Чехов как мыслитель | страница 13
Мы дошли в характеристике мировоззрения Чехова до самого решительного пункта. Какой выход из неизбежной альтернативы избрал сам Чехов? Верил ли он в эту сверхчеловеческую, все превозмогающую силу Добра, которая имеет одержать окончательную победу и в отдельной человеческой душе, и в совокупном человечестве, или же он был пессимистом во всем огромном и ужасном смысле этого слова? Последнее опасение невольно рождается у читателя, пред которым проходят все эти хмурые, нудные люди, чудаки, отвратительные пошляки, гнусные эгоисты, претенциозные бездарности. Гоголевская боль о человеке вместе с его юмором является уделом Чехова. Выходит ли автор победителем из этой борьбы с собственными образами и мыслями, или он задохнется в этом отравленном мире вызванных им же самим образов и теней?
К счастью, уверенно можно сказать, что окончательный исход борьбы оказался скорее благоприятным, чем неблагоприятным, и Чехов вовсе не является тем пессимистом, какого мы опасались найти в нем. Попытаемся отдать себе отчет хотя бы в самых общих чертах, каковы те положительные примиряющие мотивы, которые не позволяют признать его пессимистом.

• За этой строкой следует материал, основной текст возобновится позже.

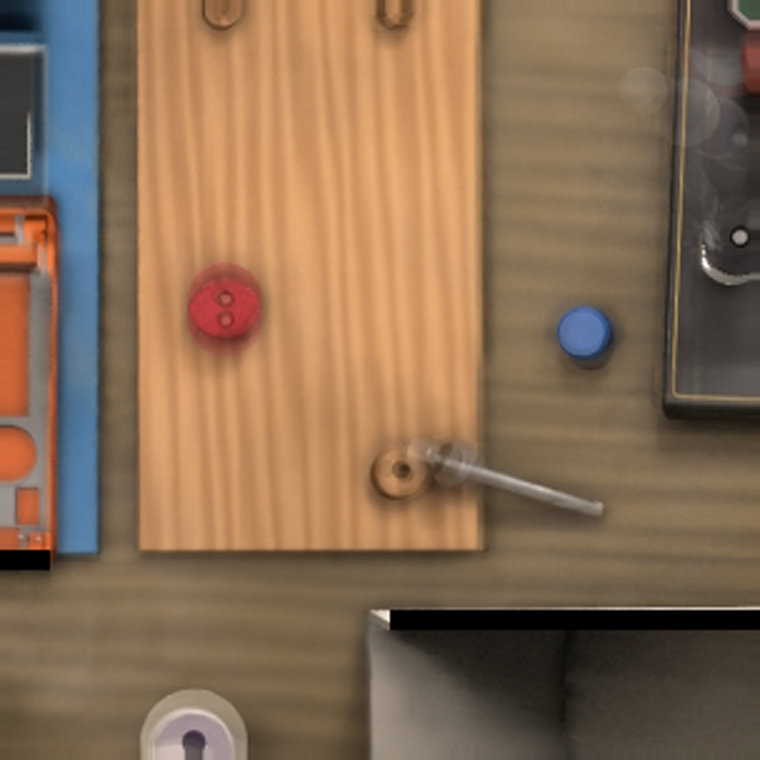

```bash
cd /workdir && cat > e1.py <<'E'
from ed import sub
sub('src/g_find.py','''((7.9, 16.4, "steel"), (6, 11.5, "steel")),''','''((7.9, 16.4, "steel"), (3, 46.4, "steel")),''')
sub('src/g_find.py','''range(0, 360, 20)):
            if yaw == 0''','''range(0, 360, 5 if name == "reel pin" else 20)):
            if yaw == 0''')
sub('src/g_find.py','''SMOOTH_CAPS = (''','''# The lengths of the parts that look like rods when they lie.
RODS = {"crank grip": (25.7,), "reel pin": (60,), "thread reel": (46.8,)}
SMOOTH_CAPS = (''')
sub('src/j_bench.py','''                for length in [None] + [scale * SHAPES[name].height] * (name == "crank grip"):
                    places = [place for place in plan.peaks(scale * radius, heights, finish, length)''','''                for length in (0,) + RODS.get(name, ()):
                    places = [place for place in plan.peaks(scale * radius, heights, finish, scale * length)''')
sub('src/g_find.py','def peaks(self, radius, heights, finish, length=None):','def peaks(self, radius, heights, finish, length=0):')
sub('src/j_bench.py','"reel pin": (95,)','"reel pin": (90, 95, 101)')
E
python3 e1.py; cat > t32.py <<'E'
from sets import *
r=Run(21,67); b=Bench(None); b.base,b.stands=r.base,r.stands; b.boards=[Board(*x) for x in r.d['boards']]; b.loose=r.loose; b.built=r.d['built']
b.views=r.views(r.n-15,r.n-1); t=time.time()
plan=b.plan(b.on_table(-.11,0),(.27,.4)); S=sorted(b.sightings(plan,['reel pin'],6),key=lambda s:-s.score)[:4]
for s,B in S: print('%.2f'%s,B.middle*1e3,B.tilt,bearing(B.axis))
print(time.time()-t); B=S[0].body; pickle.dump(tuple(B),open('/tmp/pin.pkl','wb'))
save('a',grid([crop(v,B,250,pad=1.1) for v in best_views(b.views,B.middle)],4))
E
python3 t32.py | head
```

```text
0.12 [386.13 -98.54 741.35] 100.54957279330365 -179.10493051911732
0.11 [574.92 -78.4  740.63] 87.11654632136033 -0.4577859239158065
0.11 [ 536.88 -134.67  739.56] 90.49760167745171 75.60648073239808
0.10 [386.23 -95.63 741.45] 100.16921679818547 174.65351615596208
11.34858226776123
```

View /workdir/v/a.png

Вообще говоря, вся литературная деятельность Чехова проникнута весьма своеобразным и трудно поддающимся определению на языке школьной философии идеализмом, и над всею нею господствует одна общая идея, тот бог, которого не нашел в себе в критическую минуту старый профессор из «Скучной истории» и которого долго не умели распознать у Чехова его критики. Этот идеал и является тем светом, при котором только и можно рассмотреть очертания и краски, опознать хорошее и дурное, различать верх и низ, правую и левую сторону. Только по силе его возможна оценка жизни и осуждение существующего во имя должного, которое – часто молчаливо – совершается в каждом рассказе Чехова. Мировая скорбь вообще предполагает в качестве само собой подразумевающейся предпосылки, необходимого фундамента, такой, так сказать, пассивный идеализм, признание идеала по крайней мере в качестве нормы при оценке действительности[16]. Настоящий и последовательный пессимизм не осуждает и не критикует, это бессмысленно, раз все так непоправимо худо, – он убивает всякую жизнедеятельность, так что единственно последовательный из него вывод – чисто буддийский квиетизм, справедливо и реставрированный пессимистом Шопенгауэром[17]. Наоборот, настроение Чехова, все крепнувшее в нем, в высшей степени жизнедеятельно. Он умел любить жизнь, считать ее делом серьезным и важным, требующим подвига и неусыпного труда. Нужно работать, только нужно работать, в один голос повторяют самые разнообразные его персонажи. «Не успокаивайтесь, не давайте усыплять себя! Пока молоды, сильны, добры, не уставайте делать добро! Счастья нет, и не должно его быть, а если в жизни есть смысл и цель, то смысл этот и цель вовсе не в нашем счастье, а в чем-то более разумном и великом. Делайте добро!»